Elena Teslova  | 10.02.2022 - Mıse À Jour : 10.02.2022
Moscou : Lavrov qualifie sa rencontre avec son homologue britannique de "dialogue de sourds"

Moscow City

AA / Moscow / Elena Teslova

Le ministre russe des Affaires étrangères, Sergueï Lavrov, a déclaré, jeudi, que l'entretien avec la ministre britannique des Affaires étrangères, Elizabeth Truss, s’apparentait à "un dialogue de sourds".

Intervenant lors d'une conférence de presse tenue à Moscou, Sergueï Lavrov a déclaré qu'il n'avait pas parlé avec Elizabeth Truss des relations bilatérales qui sont "au plus bas", car la ministre britannique souhaitait discuter de la situation en Ukraine, de l'exercice militaire russo-biélorusse "Détermination-2022", du rétablissement de l'accord sur le nucléaire iranien et de la coopération de la Russie avec la Chine.

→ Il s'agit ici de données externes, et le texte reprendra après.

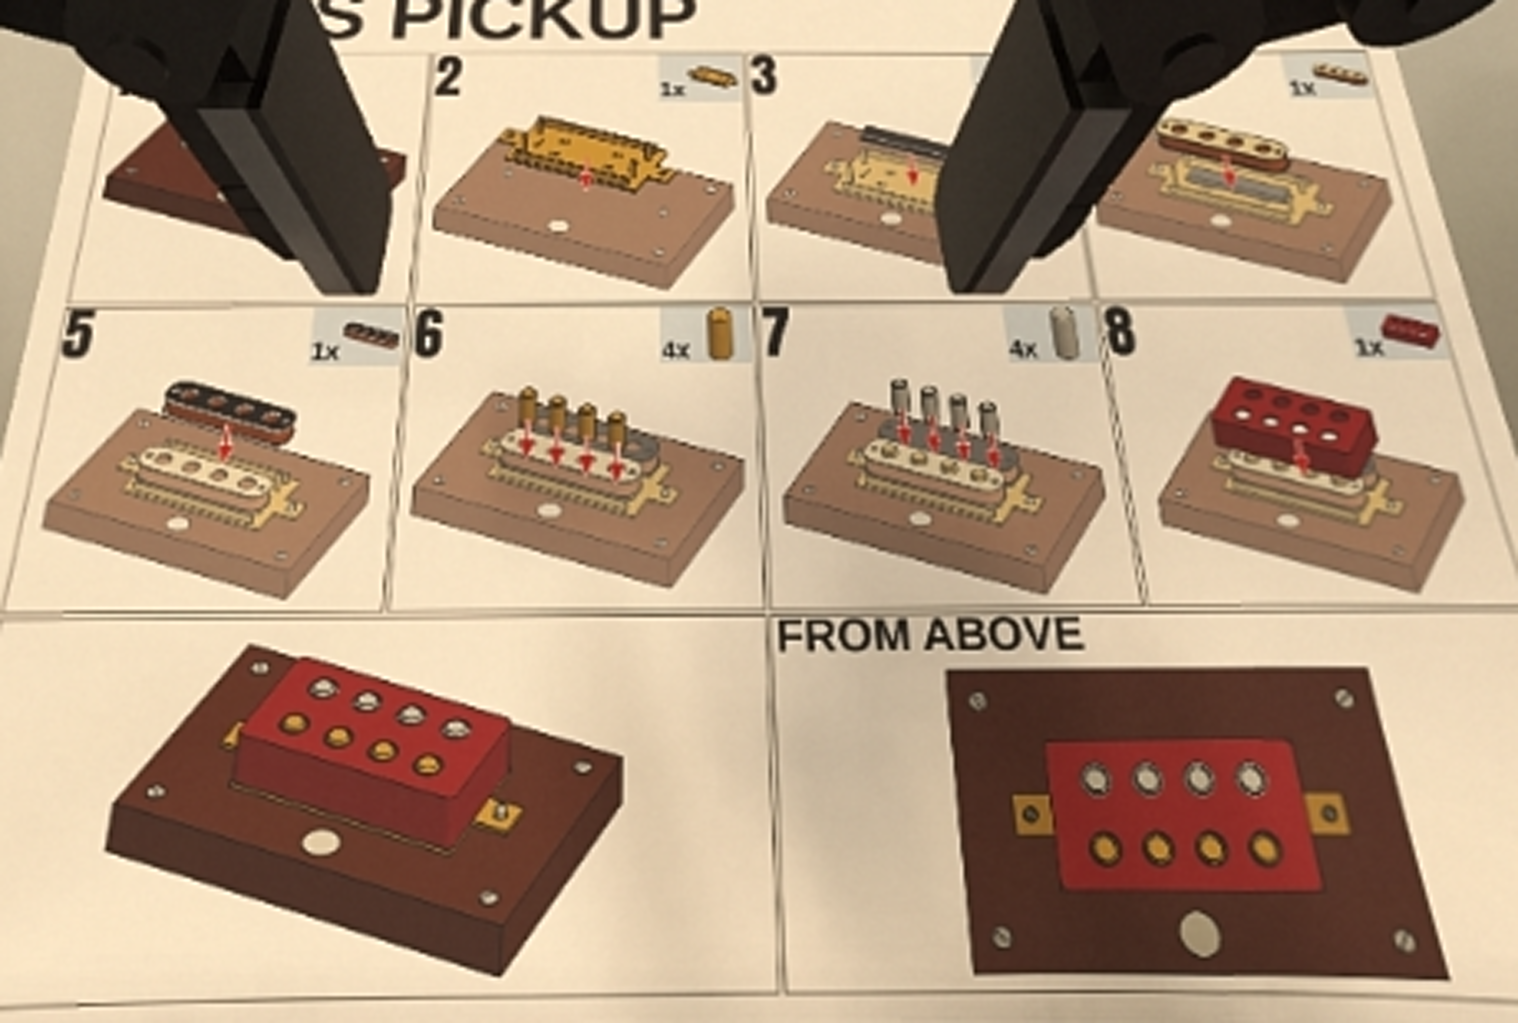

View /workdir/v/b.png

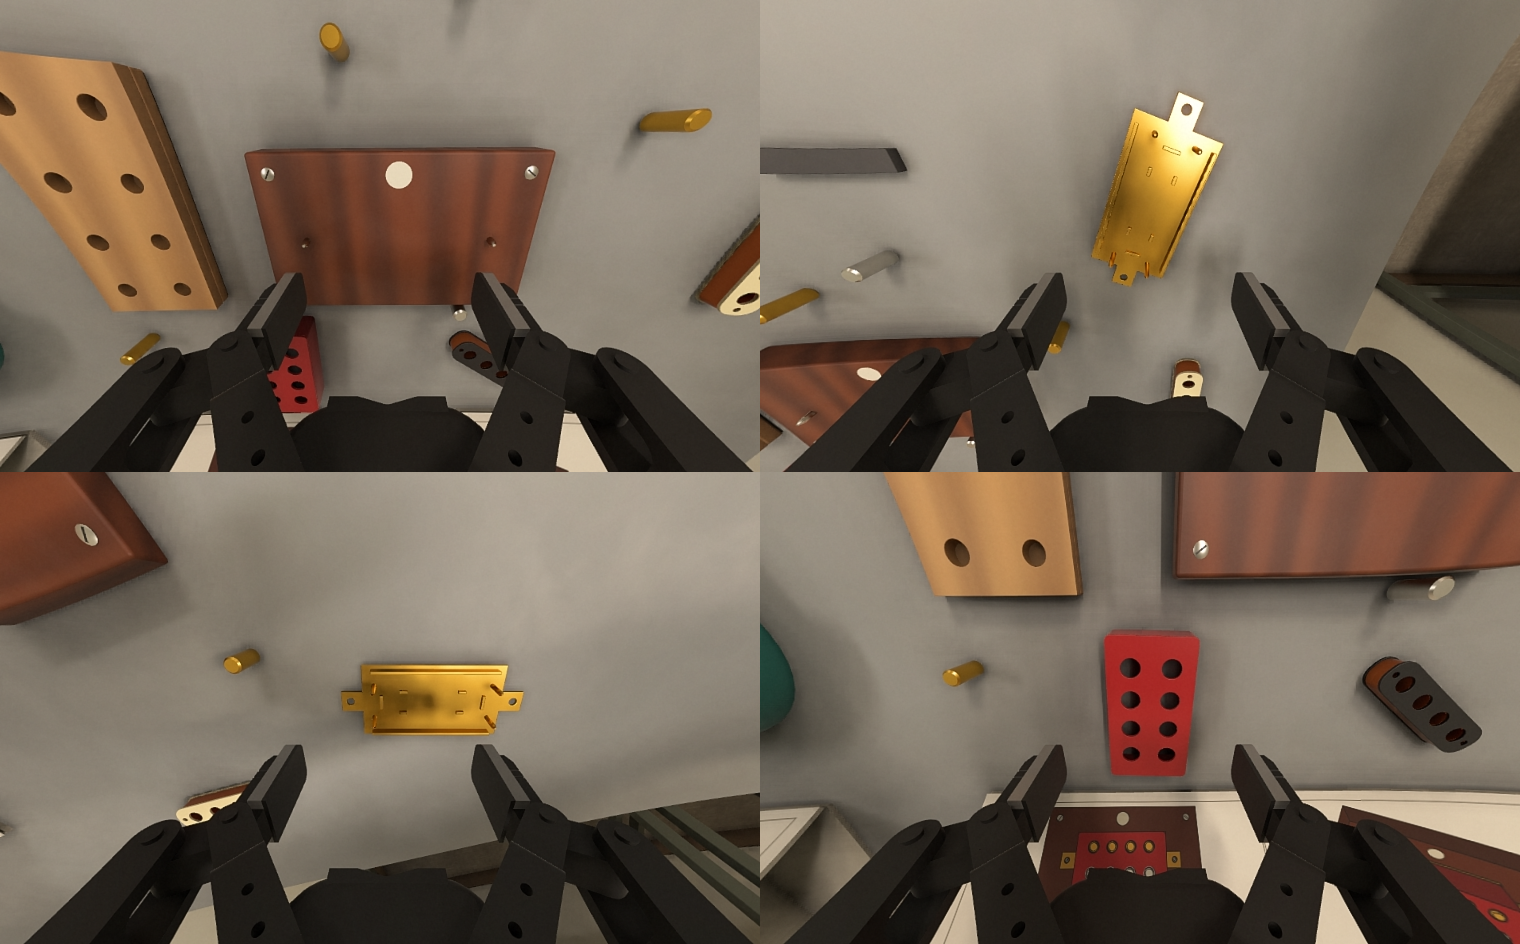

Lavrov a déclaré qu'il avait informé Truss du manque de progrès dans la mise en œuvre de l'accord de Minsk sur le règlement de la question ukrainienne, des conditions des exercices militaires russo-biélorusses et du développement de relations "équilibrées et mutuellement respectueuses" avec la Chine.

Le chef de la diplomatie russe a ajouté qu'il était d'accord avec Truss sur le fait qu'il reste possible de relancer le Plan d'action global conjoint (PAGC), connu sous le nom d'accord sur le nucléaire iranien.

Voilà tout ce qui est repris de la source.